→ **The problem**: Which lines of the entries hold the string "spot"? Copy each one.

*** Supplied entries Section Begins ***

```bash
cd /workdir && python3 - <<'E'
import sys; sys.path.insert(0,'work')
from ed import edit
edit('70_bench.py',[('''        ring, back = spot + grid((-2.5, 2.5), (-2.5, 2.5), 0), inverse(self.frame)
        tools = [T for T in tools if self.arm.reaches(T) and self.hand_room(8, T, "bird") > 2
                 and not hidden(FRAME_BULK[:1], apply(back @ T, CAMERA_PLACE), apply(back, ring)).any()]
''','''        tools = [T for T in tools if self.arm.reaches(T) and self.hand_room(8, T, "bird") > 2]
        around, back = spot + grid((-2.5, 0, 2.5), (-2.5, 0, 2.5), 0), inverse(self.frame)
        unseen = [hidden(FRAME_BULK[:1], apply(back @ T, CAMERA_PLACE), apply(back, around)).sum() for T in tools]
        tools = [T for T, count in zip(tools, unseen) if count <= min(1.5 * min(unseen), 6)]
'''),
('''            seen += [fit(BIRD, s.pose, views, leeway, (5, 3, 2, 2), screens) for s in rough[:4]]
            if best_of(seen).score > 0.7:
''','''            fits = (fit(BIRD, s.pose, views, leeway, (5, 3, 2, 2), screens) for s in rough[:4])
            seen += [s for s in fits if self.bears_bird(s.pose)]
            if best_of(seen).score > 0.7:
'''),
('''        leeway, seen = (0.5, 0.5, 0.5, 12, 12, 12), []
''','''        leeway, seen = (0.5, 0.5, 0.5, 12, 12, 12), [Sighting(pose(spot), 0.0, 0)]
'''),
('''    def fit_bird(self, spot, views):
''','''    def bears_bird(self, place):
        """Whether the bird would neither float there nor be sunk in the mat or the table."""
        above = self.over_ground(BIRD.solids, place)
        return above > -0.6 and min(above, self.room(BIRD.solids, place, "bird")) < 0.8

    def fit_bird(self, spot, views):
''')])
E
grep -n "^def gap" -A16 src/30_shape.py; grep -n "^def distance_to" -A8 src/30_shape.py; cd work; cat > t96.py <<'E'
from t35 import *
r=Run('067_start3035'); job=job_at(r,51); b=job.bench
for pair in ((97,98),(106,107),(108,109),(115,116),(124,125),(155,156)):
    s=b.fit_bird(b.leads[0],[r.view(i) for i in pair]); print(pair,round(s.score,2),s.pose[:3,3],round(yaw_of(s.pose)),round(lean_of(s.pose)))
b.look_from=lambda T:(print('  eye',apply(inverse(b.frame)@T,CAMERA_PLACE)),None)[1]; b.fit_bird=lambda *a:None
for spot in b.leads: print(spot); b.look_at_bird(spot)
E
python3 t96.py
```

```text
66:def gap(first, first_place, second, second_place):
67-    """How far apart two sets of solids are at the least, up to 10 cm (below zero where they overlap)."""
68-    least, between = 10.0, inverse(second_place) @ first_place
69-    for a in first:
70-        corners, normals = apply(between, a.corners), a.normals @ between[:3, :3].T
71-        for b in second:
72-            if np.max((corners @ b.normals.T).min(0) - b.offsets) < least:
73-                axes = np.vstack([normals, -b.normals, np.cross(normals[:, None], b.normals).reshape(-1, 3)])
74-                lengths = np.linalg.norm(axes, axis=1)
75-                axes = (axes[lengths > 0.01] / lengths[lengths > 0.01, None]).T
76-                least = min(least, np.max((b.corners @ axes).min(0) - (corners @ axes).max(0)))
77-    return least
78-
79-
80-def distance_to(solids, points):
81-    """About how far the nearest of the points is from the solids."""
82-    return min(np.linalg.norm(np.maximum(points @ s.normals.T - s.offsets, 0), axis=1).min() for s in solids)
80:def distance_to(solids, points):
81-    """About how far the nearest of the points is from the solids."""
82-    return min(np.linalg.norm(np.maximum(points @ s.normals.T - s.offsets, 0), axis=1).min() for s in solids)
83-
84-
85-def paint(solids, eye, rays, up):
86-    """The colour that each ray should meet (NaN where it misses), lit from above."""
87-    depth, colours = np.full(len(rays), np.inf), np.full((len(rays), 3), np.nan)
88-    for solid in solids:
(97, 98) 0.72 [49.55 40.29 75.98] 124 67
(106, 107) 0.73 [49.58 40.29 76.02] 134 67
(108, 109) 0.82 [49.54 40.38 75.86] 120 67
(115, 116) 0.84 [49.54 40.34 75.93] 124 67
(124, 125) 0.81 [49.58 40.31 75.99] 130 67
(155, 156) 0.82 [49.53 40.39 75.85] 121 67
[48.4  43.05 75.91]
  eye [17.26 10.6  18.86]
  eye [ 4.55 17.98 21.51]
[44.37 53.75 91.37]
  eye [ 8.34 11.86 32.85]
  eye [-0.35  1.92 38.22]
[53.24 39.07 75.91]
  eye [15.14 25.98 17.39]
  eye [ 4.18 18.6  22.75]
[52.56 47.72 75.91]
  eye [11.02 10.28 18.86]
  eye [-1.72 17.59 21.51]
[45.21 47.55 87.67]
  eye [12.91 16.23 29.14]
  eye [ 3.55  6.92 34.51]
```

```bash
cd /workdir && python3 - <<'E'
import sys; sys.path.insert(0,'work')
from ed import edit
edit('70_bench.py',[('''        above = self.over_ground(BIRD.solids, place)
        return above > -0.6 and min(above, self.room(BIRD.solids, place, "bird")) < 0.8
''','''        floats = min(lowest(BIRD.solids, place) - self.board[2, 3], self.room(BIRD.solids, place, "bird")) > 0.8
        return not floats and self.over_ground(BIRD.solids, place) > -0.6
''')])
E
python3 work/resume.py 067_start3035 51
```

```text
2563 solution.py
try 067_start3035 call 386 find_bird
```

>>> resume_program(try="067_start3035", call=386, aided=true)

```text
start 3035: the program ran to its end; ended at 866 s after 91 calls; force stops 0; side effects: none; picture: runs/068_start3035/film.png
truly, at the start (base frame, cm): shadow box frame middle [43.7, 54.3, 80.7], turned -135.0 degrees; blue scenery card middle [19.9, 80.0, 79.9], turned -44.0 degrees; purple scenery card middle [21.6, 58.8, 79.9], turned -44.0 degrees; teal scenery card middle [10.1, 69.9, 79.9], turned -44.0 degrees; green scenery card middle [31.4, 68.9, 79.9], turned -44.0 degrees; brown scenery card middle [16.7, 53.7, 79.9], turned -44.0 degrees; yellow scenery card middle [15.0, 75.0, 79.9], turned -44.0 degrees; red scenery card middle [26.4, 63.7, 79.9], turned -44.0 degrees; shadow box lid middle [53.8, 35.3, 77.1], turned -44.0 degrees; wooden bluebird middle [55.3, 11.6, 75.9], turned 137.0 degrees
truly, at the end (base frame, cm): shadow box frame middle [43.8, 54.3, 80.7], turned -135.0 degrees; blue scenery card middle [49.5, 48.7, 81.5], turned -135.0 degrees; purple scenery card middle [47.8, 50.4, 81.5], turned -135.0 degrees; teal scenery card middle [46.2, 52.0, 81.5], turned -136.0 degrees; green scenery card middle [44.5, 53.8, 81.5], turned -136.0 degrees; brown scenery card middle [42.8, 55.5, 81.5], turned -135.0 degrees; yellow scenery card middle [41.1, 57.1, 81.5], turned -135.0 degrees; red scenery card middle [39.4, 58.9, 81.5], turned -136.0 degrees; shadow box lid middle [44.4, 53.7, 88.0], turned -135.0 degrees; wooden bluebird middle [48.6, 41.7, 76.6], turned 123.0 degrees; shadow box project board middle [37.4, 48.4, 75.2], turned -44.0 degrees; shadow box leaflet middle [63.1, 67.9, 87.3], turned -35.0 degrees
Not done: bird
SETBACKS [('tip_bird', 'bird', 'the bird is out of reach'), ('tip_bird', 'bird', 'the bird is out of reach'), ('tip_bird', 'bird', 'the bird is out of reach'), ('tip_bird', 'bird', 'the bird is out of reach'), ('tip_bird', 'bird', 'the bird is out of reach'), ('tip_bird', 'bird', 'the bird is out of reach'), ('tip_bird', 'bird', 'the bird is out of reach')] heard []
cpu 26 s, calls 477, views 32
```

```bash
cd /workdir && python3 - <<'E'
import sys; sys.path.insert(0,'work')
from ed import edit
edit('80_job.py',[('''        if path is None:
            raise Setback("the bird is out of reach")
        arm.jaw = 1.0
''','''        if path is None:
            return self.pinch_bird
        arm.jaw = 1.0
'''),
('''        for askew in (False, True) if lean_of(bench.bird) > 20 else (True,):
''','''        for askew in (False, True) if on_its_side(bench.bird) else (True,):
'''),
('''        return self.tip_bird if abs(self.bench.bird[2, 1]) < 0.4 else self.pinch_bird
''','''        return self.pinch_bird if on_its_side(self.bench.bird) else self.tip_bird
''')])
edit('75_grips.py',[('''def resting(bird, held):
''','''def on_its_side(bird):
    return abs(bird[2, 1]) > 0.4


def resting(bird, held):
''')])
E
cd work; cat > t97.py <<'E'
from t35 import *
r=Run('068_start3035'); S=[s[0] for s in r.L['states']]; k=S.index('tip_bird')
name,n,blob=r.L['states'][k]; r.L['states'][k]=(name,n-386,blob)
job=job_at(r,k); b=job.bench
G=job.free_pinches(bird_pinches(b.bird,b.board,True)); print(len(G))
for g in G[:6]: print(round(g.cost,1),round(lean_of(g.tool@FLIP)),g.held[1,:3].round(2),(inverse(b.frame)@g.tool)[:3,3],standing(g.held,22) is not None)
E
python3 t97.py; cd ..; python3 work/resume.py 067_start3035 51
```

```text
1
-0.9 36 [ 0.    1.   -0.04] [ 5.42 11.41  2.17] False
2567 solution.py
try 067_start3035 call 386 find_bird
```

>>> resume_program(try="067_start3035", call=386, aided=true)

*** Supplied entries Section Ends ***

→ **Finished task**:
edit('70_bench.py',[('''        ring, back = spot + grid((-2.5, 2.5), (-2.5, 2.5), 0), inverse(self.frame)
        around, back = spot + grid((-2.5, 0, 2.5), (-2.5, 0, 2.5), 0), inverse(self.frame)
''','''        leeway, seen = (0.5, 0.5, 0.5, 12, 12, 12), [Sighting(pose(spot), 0.0, 0)]
('''    def fit_bird(self, spot, views):
    def fit_bird(self, spot, views):
for spot in b.leads: print(spot); b.look_at_bird(spot)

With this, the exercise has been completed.